Sur les conclusions tendant au bénéfice de l'aide juridictionnelle à titre provisoire :

3. M. A ayant été admis au bénéfice de l'aide juridictionnelle totale par une décision du bureau d'aide juridictionnelle près le tribunal judiciaire de Bordeaux du 24 novembre 2022, ses conclusions tendant au bénéfice de l'aide juridictionnelle, à titre provisoire, ont perdu leur objet.

Sur les conclusions aux fins d'annulation :

4. En premier lieu, si M. A " axe son appel sur la motivation stéréotypée de l'arrêté contesté ", il ressort du dossier de première instance qu'il n'a invoqué devant le tribunal qu'un unique moyen de légalité interne tiré de la méconnaissance de l'article 8 de la convention européenne de sauvegarde des droits de l'homme et des libertés fondamentales. Dans ces conditions, le moyen de légalité externe qu'il a entendu invoquer nouvellement en appel, qui n'est pas d'ordre public, tiré de l'insuffisance de motivation de l'arrêté en litige, relève d'une cause juridique nouvelle et doit être écarté comme irrecevable en cause d'appel.

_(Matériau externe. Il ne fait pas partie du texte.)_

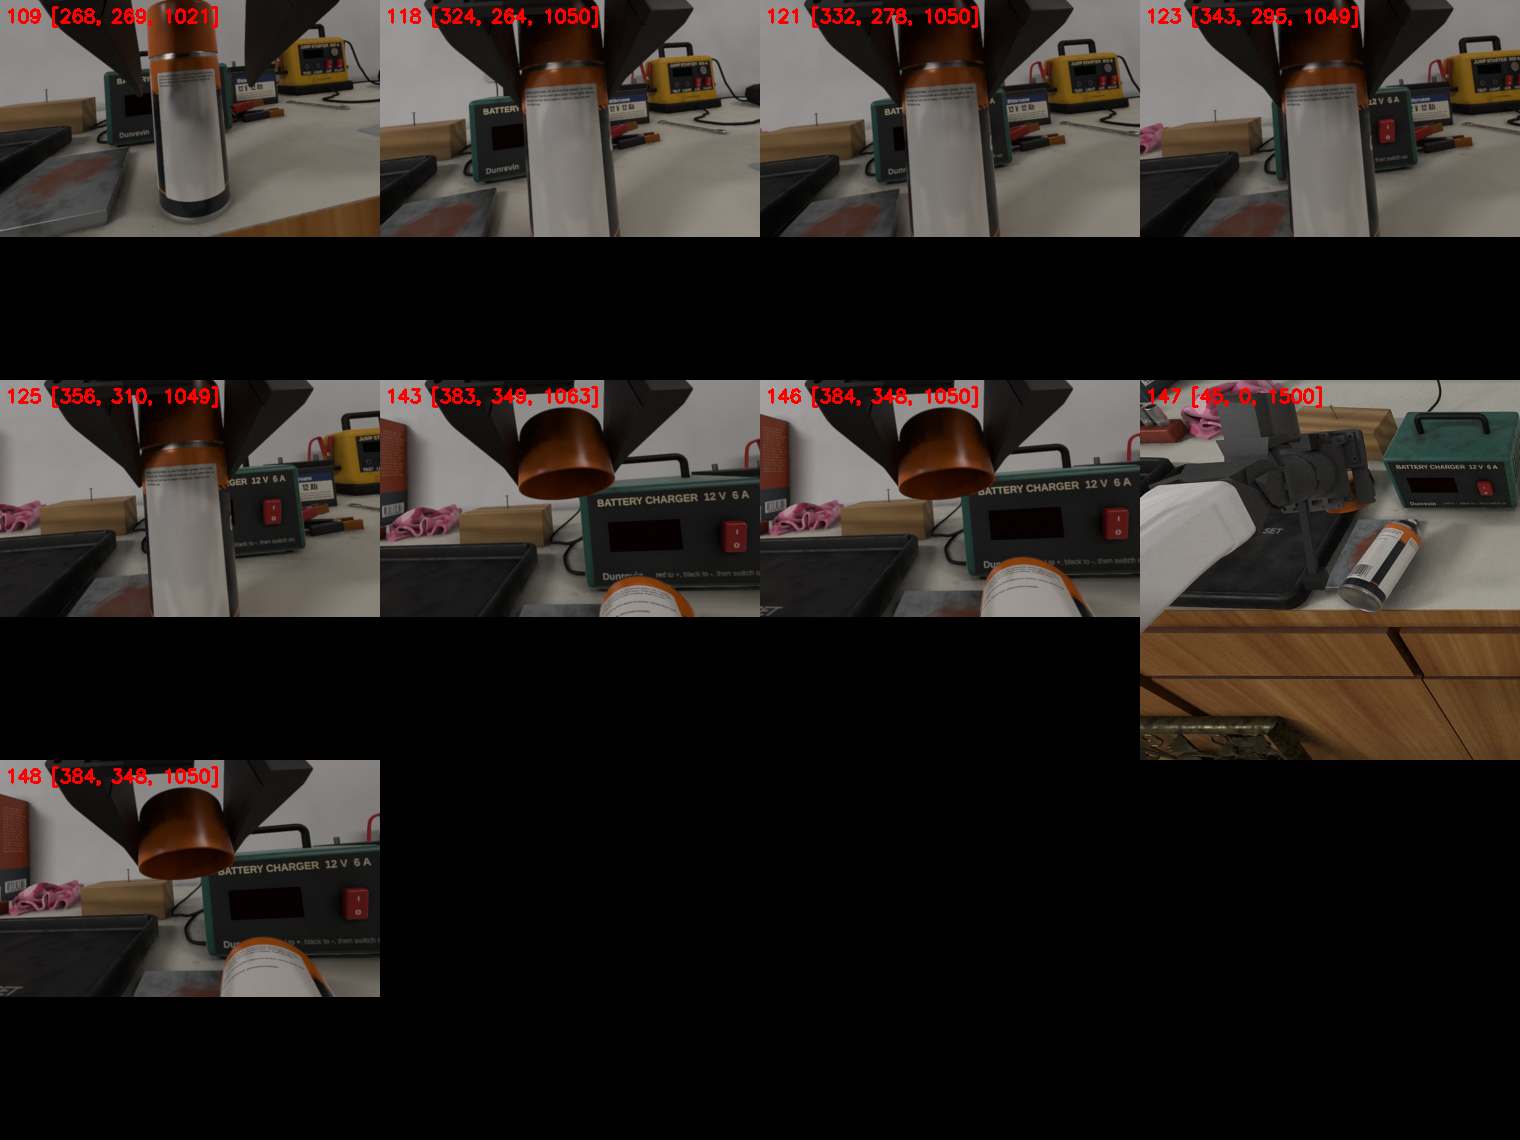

5. En second lieu, M. A reprend en appel, dans des termes similaires et sans critique utile du jugement, le moyen tiré de la méconnaissance de l'article 8 de la convention européenne de sauvegarde des droits de l'homme et des libertés fondamentales. Il n'apporte aucun élément de fait ou de droit nouveau, ni pièce nouvelle à l'appui de ce moyen auquel le premier juge a suffisamment et pertinemment répondu en relevant, notamment et à juste titre, que M. A n'apporte pas d'éléments suffisants permettant de démontrer l'existence d'une insertion particulière dans la société française, qu'il n'allègue pas même être dépourvu d'attaches dans son pays d'origine où il a vécu jusqu'à l'âge de trente-huit ans et où il a nécessairement créé des liens, et qu'il ne se prévaut d'aucun élément tendant à démontrer qu'il disposerait d'attaches familiales ou privées sur le territoire français. Par suite, il y a lieu d'écarter ce moyen par adoption des motifs retenus par le magistrat désigné par le président du tribunal administratif de Limoges.

6. Il résulte de tout ce qui précède que la requête d'appel est manifestement dépourvue de fondement et doit être rejetée selon la procédure prévue par les dispositions citées au point 1 du dernier alinéa de l'article R. 222-1 du code de justice administrative. Les conclusions de M. A aux fins d'injonction et d'astreinte, ainsi que celles tendant au paiement des " entiers dépens " de l'instance, laquelle n'en comprend au demeurant aucun, ne peuvent qu'être rejetées par voie de conséquence.

ORDONNE :

Article 1er : Il n'y a pas lieu de statuer sur les conclusions de M. A tendant au bénéfice de l'aide juridictionnelle à titre provisoire.

Article 2 : Le surplus des conclusions de la requête est rejeté.

Article 3 : La présente ordonnance sera notifiée à M. B A. Une copie en sera adressée pour information au préfet de l'Indre.

Fait à Bordeaux, le 6 avril 2023.

Karine Butéri

La République mande et ordonne au ministre de l'intérieur, en ce qui le concerne et à tous huissiers de justice à ce requis en ce qui concerne les voies de droit commun, contre les parties privées, de pourvoir à l'exécution de la présente ordonnance.